- Film poster
- French: Hors normes
- Directed by: Éric Toledano Olivier Nakache
- Written by: Éric Toledano Olivier Nakache
- Produced by: Nicolas Duval Adassovsky
- Starring: Vincent Cassel Reda Kateb
- Cinematography: Antoine Sanier
- Edited by: Dorian Rigal-Ansous
- Distributed by: Gaumont
- Release date: 25 May 2019 (Cannes);
- Running time: 114 minutes
- Country: France
- Language: French
- Budget: $12.8 million
- Box office: $19.4 million

= The Specials (2019 film) =

2019 film

The Specials (Hors normes) is a 2019 French drama film directed by Éric Toledano and Olivier Nakache. It was screened out of competition at the 2019 Cannes Film Festival. The film is inspired by the true story of Stéphane Benhamou and Daoud Tatou.

==Plot==
Bruno (Vincent Cassel) runs an organization that helps autistic people by finding job placements and activities for them outside of the confines of an institutionalized hospital setting, along with Malik (Reda Kateb), who certifies teenagers from Paris's rough neighborhoods to care for autistic patients. Bruno continually hires more staff despite his organization's financial problems. His organization is also under investigation by the social affairs inspector for operating without a license. Bruno gets Joseph, his oldest patient, a job at a washing machine manufacturer, but Joseph struggles with the temptation to pull fire alarms on metro trains during his commute.

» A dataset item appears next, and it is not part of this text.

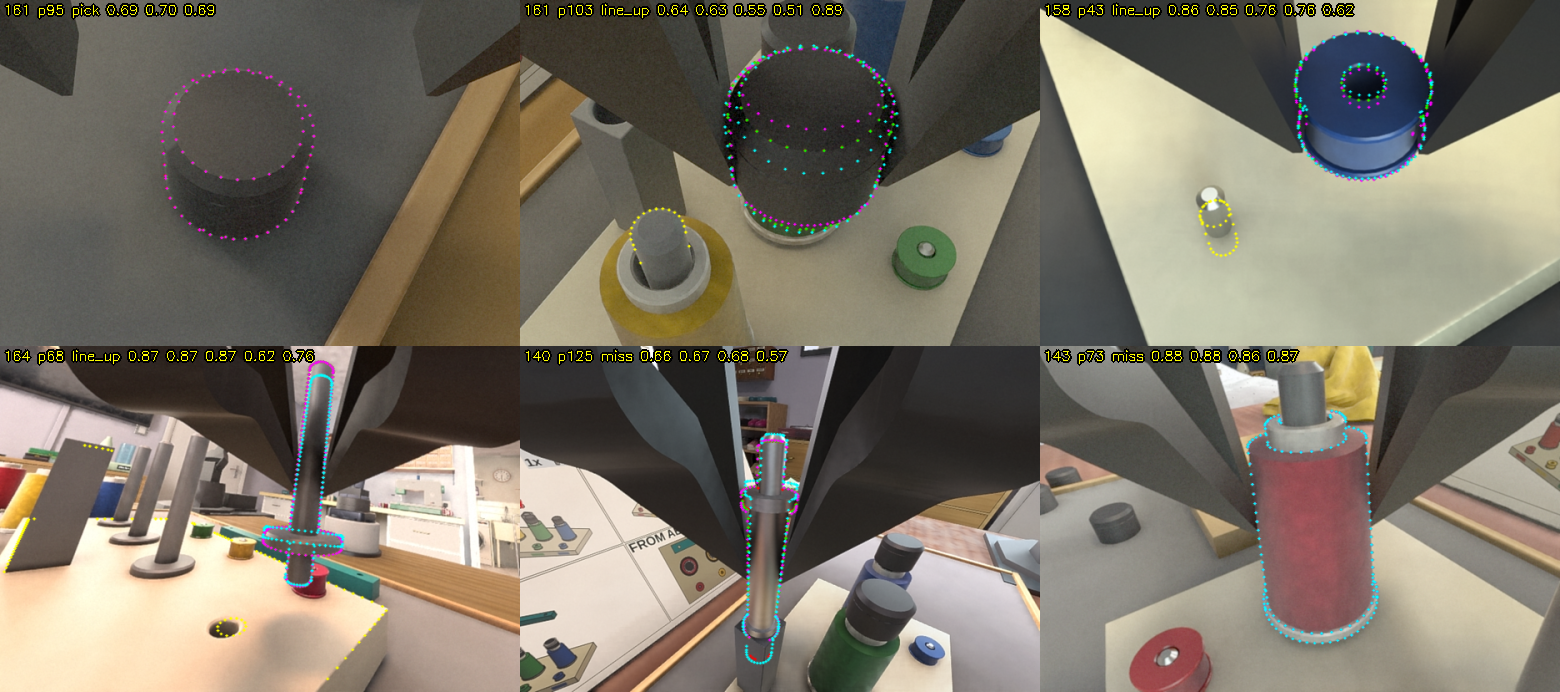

One of Malik's students, Dylan, works with a patient named Valentin. Dylan struggles with appreciating the value of the program and is disrespectful toward Malik.

==Cast==
- Vincent Cassel as Bruno Haroche
- Reda Kateb as Malik
- Hélène Vincent as Hélène
- Bryan Mialoundama as Dylan
- Alban Ivanov as Menahem
- Benjamin Lesieur as Joseph
- Marco Locatelli as Valentin
- Catherine Mouchet as Doctor Ronssin
- Frédéric Pierrot & Suliane Brahim as Inspectors IGAS
- Lyna Khoudri as Ludivine
- Aloïse Sauvage as Shirelle

==Reception==
The film received highly positive reviews. The Specials has an approval rating of 82% on review aggregator website Rotten Tomatoes, based on 11 reviews, and an average rating of 7.4/10.